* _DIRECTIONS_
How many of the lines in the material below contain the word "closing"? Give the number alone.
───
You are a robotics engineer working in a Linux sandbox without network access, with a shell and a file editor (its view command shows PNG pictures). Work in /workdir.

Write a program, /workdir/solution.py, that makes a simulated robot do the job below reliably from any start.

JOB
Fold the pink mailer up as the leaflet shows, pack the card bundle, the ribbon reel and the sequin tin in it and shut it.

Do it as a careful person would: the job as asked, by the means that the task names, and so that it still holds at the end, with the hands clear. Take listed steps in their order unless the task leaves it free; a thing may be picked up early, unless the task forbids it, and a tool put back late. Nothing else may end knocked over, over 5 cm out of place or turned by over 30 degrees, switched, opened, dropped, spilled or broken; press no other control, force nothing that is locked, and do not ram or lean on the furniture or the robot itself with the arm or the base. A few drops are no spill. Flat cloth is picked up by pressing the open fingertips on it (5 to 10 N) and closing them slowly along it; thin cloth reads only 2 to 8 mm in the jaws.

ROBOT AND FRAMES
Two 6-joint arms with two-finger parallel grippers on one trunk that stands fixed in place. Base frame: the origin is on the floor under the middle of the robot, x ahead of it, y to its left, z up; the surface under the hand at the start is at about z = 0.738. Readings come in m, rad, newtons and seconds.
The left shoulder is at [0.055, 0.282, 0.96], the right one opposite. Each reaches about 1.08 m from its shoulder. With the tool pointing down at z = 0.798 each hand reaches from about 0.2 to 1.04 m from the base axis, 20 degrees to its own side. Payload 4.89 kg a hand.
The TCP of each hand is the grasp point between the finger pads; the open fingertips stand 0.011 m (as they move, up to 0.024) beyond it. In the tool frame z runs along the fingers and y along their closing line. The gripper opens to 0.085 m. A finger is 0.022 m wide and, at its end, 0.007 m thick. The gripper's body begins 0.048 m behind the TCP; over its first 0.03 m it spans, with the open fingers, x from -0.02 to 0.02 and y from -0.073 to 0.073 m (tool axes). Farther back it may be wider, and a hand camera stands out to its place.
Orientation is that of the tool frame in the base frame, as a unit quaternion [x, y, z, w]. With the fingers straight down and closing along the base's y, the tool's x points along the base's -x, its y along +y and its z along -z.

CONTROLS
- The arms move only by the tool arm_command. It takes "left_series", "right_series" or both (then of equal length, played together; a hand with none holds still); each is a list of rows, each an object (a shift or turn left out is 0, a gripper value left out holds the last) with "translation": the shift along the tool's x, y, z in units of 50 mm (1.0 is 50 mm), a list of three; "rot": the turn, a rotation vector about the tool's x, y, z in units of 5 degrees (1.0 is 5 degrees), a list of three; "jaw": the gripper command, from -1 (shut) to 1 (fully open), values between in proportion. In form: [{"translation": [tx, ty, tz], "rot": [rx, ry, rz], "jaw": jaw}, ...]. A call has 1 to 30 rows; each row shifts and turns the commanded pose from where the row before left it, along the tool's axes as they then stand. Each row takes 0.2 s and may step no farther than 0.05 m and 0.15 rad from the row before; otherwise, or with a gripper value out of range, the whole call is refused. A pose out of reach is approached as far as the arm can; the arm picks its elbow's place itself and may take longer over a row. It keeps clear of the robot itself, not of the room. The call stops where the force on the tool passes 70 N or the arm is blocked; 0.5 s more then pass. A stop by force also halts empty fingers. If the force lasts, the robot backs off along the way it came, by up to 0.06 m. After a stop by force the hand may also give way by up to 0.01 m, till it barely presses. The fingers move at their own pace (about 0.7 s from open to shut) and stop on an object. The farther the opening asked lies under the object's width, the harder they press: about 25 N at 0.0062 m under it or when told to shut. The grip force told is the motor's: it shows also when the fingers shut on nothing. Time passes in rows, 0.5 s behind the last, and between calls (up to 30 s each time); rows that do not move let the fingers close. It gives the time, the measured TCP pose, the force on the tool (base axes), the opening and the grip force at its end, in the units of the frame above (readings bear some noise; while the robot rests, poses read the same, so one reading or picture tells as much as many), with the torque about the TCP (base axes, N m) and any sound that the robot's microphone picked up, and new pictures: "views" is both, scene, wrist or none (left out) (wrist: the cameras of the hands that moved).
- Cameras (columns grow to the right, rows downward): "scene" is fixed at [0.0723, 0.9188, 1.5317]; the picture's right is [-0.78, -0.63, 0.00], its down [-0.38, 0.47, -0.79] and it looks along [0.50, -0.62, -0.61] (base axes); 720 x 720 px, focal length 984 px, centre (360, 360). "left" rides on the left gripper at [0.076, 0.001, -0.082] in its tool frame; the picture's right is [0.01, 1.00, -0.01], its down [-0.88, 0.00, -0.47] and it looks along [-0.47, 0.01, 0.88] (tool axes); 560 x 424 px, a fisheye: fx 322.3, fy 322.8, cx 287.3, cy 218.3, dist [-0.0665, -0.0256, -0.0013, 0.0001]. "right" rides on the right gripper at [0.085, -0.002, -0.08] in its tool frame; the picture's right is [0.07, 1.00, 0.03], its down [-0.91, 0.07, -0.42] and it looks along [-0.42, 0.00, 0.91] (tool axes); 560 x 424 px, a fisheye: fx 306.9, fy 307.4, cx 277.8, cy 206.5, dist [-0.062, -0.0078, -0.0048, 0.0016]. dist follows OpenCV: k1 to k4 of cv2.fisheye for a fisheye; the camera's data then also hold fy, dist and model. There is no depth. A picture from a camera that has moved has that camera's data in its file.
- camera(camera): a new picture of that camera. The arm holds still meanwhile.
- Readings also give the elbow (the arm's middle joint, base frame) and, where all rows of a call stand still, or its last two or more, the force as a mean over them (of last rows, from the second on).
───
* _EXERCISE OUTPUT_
3